Falling in Love With Life

Doing the Grounded Alignment client work, we implement several kinds of writing but the most important, in my view, is the gratitude list. This practice absolutely allowed me to connect with all the things I felt were “on my side” in my life. Once I started practicing gratitude consistently, the world opened up and showed me more things to be grateful for. I conjured micro-gratitudes, mega-gratitudes, jumping-for-joy gratitudes, mellow smile gratitudes – it was all a process of deliciously unveiling what was already there in front of me and then hungrily looking for more. I was celebrating the wrapped and unwrapped gifts that have been present in my life every day, even when I wasn’t noticing or acknowledging them. When I set my mind to work with looking for things to feel grateful for, it spent less time looking for problems. So the autonomic nervous system (fight-or-flight mojo) eased its grip on the steering wheel and the scenery got a whole lot cooler.

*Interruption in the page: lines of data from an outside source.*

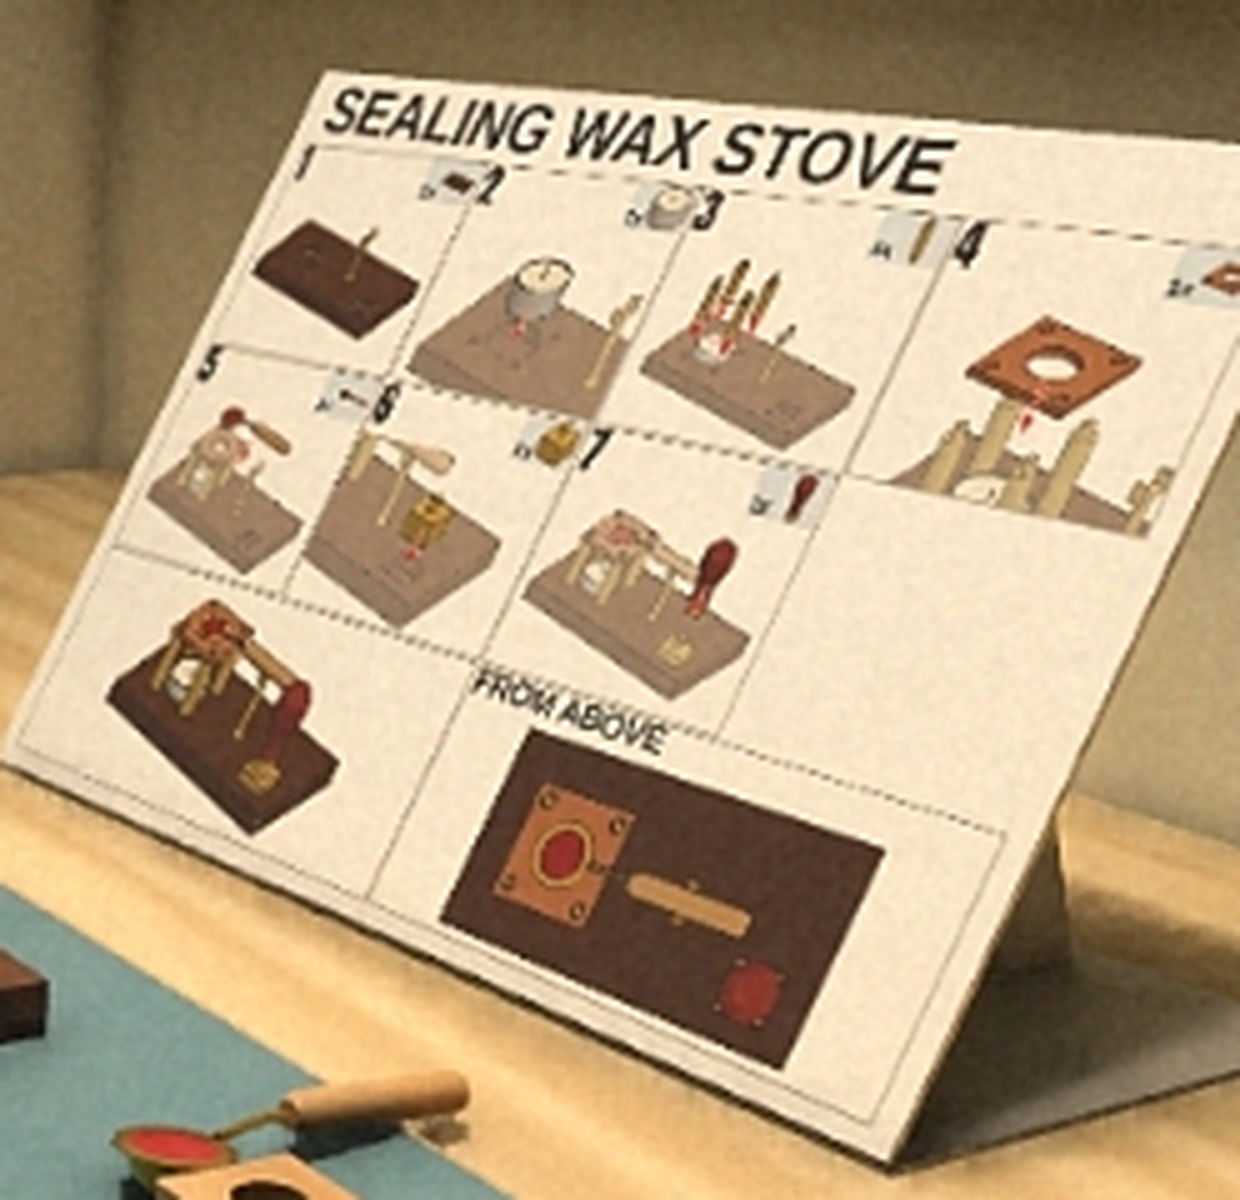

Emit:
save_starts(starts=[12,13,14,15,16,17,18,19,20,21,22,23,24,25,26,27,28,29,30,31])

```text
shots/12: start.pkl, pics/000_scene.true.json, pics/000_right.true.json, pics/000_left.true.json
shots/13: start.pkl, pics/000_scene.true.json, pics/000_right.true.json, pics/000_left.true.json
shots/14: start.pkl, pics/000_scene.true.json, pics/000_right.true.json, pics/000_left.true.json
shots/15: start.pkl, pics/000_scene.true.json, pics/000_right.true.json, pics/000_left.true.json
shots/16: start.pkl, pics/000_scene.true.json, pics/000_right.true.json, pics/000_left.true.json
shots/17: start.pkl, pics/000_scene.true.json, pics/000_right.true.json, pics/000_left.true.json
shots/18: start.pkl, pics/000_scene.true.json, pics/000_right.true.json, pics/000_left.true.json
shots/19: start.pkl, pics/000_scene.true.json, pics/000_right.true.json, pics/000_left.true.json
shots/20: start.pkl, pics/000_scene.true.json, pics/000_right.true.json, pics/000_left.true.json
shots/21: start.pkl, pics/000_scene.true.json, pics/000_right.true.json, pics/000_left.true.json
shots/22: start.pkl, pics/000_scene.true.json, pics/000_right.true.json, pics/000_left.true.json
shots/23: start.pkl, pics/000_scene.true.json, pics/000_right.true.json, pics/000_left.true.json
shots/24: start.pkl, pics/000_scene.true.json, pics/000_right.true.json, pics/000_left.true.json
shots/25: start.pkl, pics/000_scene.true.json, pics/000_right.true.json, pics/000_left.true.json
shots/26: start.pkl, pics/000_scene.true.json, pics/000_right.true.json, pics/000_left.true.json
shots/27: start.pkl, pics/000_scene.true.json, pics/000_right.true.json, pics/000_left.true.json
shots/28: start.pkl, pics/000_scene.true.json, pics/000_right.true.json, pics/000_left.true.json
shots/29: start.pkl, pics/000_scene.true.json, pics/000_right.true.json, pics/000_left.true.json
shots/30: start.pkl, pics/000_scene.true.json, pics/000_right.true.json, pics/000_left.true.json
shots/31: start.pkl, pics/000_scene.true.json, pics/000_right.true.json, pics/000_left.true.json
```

The key to a fulfilling life is to be in love with yourself and the world around you. This is not easy to hear when you’re mired in depression, but it’s been the truth for me and many of my clients. How do you fall in love with life when you feel like you already want a divorce? Just like in any relationship, gratitude and appreciation are very important. Life responds with a contented purr when you show appreciation for what it has given you. And, not unlike the auntie who receives a heartfelt message of thanks from a grateful nephew for a gift, it’s more inclined to send you more good stuff also.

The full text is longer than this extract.